Была тихая темная ночь, только кузнечики боязливо стрекотали да лягушки квакали на топком лугу. За забором послышались тяжелые шаги ночного сторожа. Покашливая, он освещал перед собой фонариком землю. И вдруг свет задержался на том месте, где была приставлена к забору оторванная доска. Узкий яркий свет осветил следы на песке.

— Да, тут прошел какой-то паршивец, — проворчал себе под нос сторож и тихо приблизился к забору, бегая лучом фонарика по сторонам.

8

— Да, это все, товарищ поручик, — тихо сказал Рудо и протянул руку к стакану воды.

Он лежал в палате номер четырнадцать, где стояли еще три пустые койки. На улице было пасмурно. По оконным стеклам струились капли дождя. А в палате пахло йодом. У Рудо были забинтованы голова и все лицо, только правый глаз выглядывал из-под повязки. На стуле у кровати сидел поручик госбезопасности Мыдлиак с записной книжкой в руке.

— Жаль, что вы не узнали того парня, — сказал он.

Рудо расслабил повязку на губах:

— Еще помню одну вещь. Я оторвал у него пуговицу на рукаве. На левом…

— Не знаете, где она?

— Была в руке, а потом не помню.

У поручика засветились глаза. Он сразу как-то нервно встал со стула и пожал Рудо руку:

— Спасибо вам, товарищ Главач, поскорее поправляйтесь.

Место поручика у постели занял врач. Рудо посмотрел на него и невольно вспомнил все, что случилось. Да, он ощутил сильный удар, из глаз посыпались искры… Когда очнулся, то увидел склонившееся над ним лицо доктора. Врач был совсем молодой, приветливый и говорил по-чешски. Рудо благодарен ему на всю жизнь, об этом он хотел сказать врачу, как только почувствовал себя немного лучше, но вместо благодарности с трудом прошептал:

— Прага мне понравилась. Я был там.

Врач понял ход его мысли и молча дружески положил руку ему на плечо.
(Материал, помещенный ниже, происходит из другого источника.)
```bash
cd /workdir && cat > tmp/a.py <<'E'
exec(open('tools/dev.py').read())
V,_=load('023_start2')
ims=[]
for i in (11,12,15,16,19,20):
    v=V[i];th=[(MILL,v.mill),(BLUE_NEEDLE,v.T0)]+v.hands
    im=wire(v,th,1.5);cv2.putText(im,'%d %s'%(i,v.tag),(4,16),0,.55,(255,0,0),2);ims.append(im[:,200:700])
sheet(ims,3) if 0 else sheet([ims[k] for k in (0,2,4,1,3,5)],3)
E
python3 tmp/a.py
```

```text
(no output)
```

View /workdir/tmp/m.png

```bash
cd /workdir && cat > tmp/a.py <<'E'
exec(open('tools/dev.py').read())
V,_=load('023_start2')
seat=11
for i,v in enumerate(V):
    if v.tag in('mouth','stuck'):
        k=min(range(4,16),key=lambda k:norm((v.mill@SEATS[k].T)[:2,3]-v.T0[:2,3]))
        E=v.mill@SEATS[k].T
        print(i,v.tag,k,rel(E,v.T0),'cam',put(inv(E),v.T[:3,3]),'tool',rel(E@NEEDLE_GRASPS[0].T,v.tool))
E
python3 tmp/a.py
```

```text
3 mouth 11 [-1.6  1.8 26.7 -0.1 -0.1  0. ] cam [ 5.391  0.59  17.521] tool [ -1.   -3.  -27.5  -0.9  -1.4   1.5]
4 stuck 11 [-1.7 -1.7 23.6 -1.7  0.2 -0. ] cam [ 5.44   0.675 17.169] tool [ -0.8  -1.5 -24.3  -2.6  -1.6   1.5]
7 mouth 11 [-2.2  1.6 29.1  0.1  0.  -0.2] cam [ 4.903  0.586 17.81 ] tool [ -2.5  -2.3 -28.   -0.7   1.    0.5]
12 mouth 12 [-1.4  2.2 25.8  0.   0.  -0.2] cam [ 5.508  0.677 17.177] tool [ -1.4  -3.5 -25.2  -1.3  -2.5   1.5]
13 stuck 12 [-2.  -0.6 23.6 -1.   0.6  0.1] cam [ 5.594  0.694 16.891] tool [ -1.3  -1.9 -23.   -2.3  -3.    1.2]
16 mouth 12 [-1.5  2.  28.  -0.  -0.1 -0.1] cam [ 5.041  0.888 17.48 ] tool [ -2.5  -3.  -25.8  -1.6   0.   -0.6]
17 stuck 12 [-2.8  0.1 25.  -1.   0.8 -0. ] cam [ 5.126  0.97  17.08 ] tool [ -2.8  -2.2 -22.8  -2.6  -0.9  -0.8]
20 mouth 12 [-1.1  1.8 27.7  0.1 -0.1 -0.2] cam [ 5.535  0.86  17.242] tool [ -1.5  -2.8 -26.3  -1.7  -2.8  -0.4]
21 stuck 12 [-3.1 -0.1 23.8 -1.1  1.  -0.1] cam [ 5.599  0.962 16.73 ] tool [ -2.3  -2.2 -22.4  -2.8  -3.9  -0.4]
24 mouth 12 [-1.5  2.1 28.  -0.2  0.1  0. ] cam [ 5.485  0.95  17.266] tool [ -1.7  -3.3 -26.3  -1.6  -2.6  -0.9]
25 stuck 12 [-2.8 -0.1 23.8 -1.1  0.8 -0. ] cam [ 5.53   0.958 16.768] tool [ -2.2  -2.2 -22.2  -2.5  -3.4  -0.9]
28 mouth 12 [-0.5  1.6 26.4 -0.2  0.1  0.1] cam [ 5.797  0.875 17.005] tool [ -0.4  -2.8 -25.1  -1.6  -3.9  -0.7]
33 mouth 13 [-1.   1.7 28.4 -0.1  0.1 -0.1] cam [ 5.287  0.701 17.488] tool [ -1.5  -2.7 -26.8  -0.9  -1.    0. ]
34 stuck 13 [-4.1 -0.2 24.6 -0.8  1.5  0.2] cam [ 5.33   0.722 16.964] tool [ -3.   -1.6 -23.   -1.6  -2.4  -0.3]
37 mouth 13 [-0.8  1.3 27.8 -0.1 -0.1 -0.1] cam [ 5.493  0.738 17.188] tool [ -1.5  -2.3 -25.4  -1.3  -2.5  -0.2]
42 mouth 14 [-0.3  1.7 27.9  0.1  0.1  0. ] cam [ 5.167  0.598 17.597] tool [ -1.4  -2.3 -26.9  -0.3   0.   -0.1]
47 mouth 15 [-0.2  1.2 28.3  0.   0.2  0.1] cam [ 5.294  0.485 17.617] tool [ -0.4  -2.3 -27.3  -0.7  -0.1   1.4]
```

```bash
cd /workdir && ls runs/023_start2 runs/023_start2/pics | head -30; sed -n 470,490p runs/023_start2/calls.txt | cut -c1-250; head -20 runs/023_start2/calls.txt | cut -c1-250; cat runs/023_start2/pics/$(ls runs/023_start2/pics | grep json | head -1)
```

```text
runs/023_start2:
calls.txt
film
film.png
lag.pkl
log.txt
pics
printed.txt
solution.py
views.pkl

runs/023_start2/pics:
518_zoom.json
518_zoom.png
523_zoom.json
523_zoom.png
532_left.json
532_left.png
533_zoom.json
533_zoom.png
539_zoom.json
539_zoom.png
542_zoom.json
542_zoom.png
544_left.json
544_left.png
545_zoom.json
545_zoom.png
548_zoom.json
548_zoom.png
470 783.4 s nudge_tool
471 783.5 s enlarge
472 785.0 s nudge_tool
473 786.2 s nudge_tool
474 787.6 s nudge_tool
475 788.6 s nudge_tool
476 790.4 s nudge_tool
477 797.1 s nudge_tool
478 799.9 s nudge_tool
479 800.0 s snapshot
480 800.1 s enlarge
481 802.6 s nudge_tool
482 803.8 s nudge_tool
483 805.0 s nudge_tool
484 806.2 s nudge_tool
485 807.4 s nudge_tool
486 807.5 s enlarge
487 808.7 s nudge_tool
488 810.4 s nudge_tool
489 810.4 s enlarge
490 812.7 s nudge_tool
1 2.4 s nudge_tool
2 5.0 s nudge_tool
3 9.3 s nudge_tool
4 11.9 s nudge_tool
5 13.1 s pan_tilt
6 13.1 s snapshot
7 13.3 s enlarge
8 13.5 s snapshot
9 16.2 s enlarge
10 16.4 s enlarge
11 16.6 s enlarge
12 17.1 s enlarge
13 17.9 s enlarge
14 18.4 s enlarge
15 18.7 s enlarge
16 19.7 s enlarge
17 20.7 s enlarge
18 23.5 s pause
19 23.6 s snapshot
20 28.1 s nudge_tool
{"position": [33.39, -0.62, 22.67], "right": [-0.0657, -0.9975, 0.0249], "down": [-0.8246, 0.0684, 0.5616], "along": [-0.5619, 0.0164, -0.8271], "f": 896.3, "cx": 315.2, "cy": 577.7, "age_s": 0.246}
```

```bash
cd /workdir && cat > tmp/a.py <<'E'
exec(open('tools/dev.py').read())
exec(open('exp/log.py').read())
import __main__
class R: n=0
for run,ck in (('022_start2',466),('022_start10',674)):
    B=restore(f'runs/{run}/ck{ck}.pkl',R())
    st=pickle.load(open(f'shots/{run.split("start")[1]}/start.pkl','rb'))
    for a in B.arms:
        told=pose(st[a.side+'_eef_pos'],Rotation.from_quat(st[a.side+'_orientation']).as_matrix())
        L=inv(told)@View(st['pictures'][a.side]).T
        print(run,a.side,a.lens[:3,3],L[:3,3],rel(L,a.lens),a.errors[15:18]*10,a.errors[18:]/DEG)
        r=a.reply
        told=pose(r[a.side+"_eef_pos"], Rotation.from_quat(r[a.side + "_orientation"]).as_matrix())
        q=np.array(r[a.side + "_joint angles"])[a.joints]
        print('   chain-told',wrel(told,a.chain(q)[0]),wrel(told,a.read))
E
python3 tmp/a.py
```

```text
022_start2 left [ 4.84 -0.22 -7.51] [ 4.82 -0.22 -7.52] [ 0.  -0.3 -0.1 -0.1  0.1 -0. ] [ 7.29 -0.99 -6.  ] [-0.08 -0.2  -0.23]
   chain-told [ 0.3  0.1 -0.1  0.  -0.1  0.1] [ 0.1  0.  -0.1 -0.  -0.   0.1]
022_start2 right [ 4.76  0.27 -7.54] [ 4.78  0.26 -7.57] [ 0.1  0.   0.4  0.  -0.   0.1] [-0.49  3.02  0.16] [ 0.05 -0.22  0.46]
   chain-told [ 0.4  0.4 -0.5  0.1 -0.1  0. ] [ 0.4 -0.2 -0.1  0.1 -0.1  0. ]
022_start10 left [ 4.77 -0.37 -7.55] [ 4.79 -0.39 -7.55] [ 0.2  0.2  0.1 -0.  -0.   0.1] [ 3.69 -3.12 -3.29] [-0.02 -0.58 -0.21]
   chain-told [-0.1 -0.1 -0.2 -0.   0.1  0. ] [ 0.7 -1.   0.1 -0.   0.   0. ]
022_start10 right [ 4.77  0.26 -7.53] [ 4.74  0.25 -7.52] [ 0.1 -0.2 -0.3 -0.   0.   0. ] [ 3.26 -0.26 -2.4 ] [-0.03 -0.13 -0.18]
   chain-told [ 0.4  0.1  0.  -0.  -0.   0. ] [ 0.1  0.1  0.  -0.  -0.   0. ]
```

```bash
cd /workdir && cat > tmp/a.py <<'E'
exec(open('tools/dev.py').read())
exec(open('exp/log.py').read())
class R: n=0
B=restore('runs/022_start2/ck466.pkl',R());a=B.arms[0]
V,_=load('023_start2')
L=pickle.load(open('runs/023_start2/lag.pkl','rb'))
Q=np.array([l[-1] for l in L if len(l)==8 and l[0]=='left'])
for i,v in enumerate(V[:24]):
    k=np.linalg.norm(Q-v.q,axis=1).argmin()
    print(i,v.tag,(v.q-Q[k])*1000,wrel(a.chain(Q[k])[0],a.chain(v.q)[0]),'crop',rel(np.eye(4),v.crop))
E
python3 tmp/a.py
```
— Как себя чувствуете? — спросил он сейчас. — Голова болит уже меньше?

— Меньше, но скажите мне правду, я лишусь глаза?

— Не говорите глупостей, — строго покачал головой врач, — на щеке, правда, кое-что останется. Три шва и ничего больше.

Он перевязал Рудо голову, потом долго выслушивал сердце и, наконец, с улыбкой сказал:

— Будете снова парень что надо. Не волнуйтесь.

Вошла сестра. Врач сделал ей рукой знак: она ему уже не нужна. Потом он снова обратился к Рудо:

— Вчера к вам приходили двое. Отец с сыном. Сейчас вспомню их имя…

— Бакоши, — почти вырвалось у Рудо, и врач кивнул:

— Да. Они работают с вами. Придут послезавтра. Вчера мы за вас еще боялись. Принесли вам сигареты, но я их пока оставил у себя.

Он оперся рукой о стену и с таинственной улыбкой добавил:

— Не знаю, какое у вас сейчас настроение, но к вам настойчиво рвется одна красивая молодая особа.

Рудо бросило в жар. Может быть, это Мариенка? Едва ли. Скорее Вильма, ведь дело идет о ее кране. Он оперся локтями о подушку и сказал:

— Я бы охотно ее увидел.

— Хорошо, но не долго.

Врач вышел. Дверь снова отворилась, и в палату вошла… Мариенка в цветастом платье с нейлоновой сумкой в руке. В глазах у Рудо потемнело, а в голове, сменяя друг друга, запрыгали мысли. У него не хватило сил сосредоточиться и понять, что это действительно Мариенка, хотя сердцем он чувствовал, что она должна прийти.

Мариенка робко села на стул, потом снова встала, пододвинула стул к койке и с участием сказала:

— Я пришла на вас посмотреть, Рудо. Вам уже лучше?

Он не ответил, только кивнул головой. А когда она передала ему привет от Вильмы, которая якобы заболела гриппом, он сердито спросил:

— А почему именно вы пришли? Или вас Штефан послал?